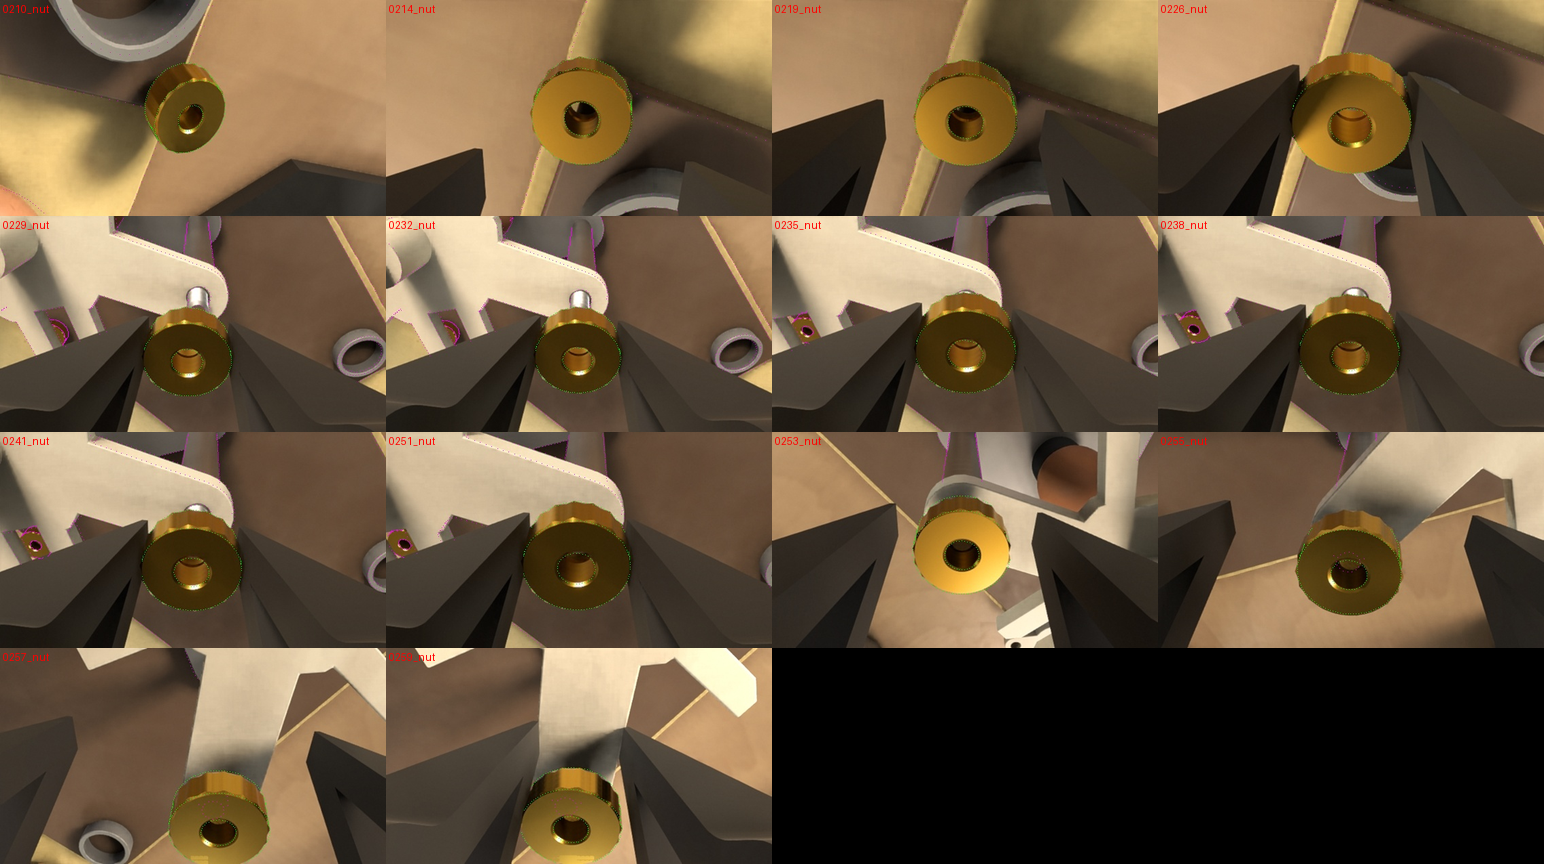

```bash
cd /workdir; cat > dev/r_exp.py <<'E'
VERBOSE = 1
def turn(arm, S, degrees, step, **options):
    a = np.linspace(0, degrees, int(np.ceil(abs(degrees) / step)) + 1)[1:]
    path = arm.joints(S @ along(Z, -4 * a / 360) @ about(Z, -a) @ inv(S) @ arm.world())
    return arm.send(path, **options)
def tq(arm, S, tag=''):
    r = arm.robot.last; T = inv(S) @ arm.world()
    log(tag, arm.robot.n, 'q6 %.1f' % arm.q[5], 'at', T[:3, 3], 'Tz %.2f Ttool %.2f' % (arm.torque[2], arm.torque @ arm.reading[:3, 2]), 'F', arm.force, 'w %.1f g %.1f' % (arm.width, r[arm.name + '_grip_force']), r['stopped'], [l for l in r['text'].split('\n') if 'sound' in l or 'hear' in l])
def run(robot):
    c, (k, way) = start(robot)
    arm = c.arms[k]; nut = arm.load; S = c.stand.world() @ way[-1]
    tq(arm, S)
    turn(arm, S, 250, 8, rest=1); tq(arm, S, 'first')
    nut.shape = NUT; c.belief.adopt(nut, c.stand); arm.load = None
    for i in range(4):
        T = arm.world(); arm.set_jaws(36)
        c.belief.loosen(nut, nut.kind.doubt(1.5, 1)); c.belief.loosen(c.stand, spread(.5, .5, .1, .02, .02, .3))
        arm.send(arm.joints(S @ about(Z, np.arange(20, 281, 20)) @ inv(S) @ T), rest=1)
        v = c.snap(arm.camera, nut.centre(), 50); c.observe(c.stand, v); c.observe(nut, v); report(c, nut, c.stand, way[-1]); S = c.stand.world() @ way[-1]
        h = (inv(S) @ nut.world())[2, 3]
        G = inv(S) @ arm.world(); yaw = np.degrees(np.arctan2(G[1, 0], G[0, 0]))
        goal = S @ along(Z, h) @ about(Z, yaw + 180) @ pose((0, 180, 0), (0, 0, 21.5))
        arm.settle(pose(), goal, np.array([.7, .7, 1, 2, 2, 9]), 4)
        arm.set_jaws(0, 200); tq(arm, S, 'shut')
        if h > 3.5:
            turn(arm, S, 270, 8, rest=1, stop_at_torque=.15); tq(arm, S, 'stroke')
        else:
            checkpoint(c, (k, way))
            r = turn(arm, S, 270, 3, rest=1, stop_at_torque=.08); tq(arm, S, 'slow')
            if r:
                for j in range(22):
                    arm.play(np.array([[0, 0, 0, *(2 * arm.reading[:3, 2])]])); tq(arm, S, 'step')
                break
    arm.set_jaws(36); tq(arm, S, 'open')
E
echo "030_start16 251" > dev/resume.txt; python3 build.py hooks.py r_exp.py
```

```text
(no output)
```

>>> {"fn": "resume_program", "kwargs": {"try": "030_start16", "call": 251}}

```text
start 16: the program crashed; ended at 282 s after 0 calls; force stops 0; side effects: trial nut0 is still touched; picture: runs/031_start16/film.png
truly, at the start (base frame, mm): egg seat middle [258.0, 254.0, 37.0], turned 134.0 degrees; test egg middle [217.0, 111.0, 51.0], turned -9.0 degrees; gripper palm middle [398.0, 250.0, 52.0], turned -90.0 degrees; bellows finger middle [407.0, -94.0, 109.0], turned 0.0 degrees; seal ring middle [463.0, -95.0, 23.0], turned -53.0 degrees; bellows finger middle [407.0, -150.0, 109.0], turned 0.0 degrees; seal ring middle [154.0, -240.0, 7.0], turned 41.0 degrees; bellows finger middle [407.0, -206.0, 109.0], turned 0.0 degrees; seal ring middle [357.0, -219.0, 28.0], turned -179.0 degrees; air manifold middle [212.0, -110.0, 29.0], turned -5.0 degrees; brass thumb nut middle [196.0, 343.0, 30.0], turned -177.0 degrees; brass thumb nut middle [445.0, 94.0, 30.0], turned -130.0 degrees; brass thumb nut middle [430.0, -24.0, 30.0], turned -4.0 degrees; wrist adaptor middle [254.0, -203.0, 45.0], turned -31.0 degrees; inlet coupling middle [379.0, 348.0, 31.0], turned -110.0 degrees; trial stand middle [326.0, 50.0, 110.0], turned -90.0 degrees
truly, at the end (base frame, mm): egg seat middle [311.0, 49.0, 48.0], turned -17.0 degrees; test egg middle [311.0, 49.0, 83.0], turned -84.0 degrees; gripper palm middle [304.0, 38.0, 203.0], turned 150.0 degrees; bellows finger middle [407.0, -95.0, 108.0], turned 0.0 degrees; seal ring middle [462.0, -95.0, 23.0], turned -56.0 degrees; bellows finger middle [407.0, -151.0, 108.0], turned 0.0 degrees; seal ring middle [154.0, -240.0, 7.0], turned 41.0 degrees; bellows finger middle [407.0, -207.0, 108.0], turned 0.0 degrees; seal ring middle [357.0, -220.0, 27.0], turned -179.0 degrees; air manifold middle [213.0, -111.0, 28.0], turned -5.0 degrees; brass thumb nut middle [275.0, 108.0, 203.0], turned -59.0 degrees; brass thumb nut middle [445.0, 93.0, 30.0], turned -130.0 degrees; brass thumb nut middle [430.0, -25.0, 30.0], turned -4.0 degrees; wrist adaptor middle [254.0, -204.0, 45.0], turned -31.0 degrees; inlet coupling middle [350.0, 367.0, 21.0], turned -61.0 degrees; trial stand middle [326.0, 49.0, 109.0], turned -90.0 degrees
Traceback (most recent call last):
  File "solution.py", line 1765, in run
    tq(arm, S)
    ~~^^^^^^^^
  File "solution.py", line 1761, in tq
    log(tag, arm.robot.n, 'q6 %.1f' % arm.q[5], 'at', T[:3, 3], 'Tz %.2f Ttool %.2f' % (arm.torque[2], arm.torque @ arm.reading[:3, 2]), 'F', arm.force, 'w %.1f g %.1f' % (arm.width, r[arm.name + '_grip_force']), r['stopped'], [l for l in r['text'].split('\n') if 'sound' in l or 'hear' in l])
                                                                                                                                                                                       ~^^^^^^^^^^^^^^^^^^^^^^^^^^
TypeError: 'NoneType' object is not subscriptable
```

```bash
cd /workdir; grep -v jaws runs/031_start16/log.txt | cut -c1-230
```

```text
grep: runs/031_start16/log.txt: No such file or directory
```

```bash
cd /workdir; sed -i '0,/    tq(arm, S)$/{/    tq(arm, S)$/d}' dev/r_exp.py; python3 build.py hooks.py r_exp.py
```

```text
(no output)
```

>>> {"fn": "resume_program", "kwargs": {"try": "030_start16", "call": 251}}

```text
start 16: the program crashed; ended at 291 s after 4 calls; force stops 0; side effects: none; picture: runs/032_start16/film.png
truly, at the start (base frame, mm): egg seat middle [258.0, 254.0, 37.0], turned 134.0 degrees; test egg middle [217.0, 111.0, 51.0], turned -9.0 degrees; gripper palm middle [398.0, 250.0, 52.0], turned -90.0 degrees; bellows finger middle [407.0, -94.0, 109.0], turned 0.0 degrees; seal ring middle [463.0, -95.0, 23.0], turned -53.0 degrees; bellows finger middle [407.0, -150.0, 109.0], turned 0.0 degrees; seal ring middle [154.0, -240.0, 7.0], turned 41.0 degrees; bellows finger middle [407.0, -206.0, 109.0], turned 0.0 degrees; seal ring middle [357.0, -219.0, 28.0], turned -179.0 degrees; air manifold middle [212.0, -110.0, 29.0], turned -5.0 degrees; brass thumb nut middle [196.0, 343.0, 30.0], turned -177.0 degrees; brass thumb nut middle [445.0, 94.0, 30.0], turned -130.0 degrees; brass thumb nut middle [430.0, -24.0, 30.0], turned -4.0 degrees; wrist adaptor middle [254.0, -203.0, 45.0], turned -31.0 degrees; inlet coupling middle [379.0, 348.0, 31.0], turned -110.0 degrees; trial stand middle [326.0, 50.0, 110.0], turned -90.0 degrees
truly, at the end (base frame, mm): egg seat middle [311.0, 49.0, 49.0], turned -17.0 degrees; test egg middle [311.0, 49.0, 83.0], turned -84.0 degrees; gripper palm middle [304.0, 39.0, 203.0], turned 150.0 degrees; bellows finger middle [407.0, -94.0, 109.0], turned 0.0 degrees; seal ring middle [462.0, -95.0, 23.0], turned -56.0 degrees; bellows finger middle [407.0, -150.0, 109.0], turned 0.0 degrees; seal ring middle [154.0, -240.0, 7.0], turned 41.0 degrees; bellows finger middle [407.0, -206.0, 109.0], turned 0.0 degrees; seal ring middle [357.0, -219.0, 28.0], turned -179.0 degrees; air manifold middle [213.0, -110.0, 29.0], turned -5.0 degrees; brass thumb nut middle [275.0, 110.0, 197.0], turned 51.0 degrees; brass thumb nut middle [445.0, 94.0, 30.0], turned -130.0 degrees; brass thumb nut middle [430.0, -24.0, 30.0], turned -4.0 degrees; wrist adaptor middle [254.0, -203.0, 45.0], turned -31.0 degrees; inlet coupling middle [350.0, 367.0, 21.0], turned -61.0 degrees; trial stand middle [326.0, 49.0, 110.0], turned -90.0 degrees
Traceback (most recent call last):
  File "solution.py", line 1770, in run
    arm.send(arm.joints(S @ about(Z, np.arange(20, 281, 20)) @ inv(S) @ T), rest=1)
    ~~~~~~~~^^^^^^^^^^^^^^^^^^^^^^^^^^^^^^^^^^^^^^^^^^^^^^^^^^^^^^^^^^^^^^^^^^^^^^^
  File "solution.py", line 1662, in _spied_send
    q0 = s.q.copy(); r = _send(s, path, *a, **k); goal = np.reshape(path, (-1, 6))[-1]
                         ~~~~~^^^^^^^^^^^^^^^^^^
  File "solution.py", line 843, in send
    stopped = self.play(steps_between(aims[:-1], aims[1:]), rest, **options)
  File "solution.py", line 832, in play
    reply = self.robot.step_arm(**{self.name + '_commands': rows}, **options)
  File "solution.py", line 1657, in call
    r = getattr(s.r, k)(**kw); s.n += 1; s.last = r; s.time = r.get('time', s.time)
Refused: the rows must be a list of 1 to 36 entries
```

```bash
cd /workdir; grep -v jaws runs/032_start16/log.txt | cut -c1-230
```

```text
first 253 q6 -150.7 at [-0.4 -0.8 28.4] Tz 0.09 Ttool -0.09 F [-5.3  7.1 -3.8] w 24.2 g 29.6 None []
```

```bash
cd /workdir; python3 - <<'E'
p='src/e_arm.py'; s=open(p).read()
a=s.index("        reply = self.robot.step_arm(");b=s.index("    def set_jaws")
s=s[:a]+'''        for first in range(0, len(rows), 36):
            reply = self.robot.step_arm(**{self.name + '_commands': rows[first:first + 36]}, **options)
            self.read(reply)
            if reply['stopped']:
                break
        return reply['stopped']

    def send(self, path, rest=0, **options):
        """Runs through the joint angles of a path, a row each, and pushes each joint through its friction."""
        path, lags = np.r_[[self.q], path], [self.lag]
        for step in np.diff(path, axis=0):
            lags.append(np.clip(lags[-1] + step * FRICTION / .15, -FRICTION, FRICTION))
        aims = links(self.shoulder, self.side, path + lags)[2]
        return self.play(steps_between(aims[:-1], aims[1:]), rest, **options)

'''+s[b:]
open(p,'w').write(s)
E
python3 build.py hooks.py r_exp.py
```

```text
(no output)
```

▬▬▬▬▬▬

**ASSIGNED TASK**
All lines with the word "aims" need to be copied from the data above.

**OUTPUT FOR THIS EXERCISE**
    stopped = self.play(steps_between(aims[:-1], aims[1:]), rest, **options)
        aims = links(self.shoulder, self.side, path + lags)[2]
        return self.play(steps_between(aims[:-1], aims[1:]), rest, **options)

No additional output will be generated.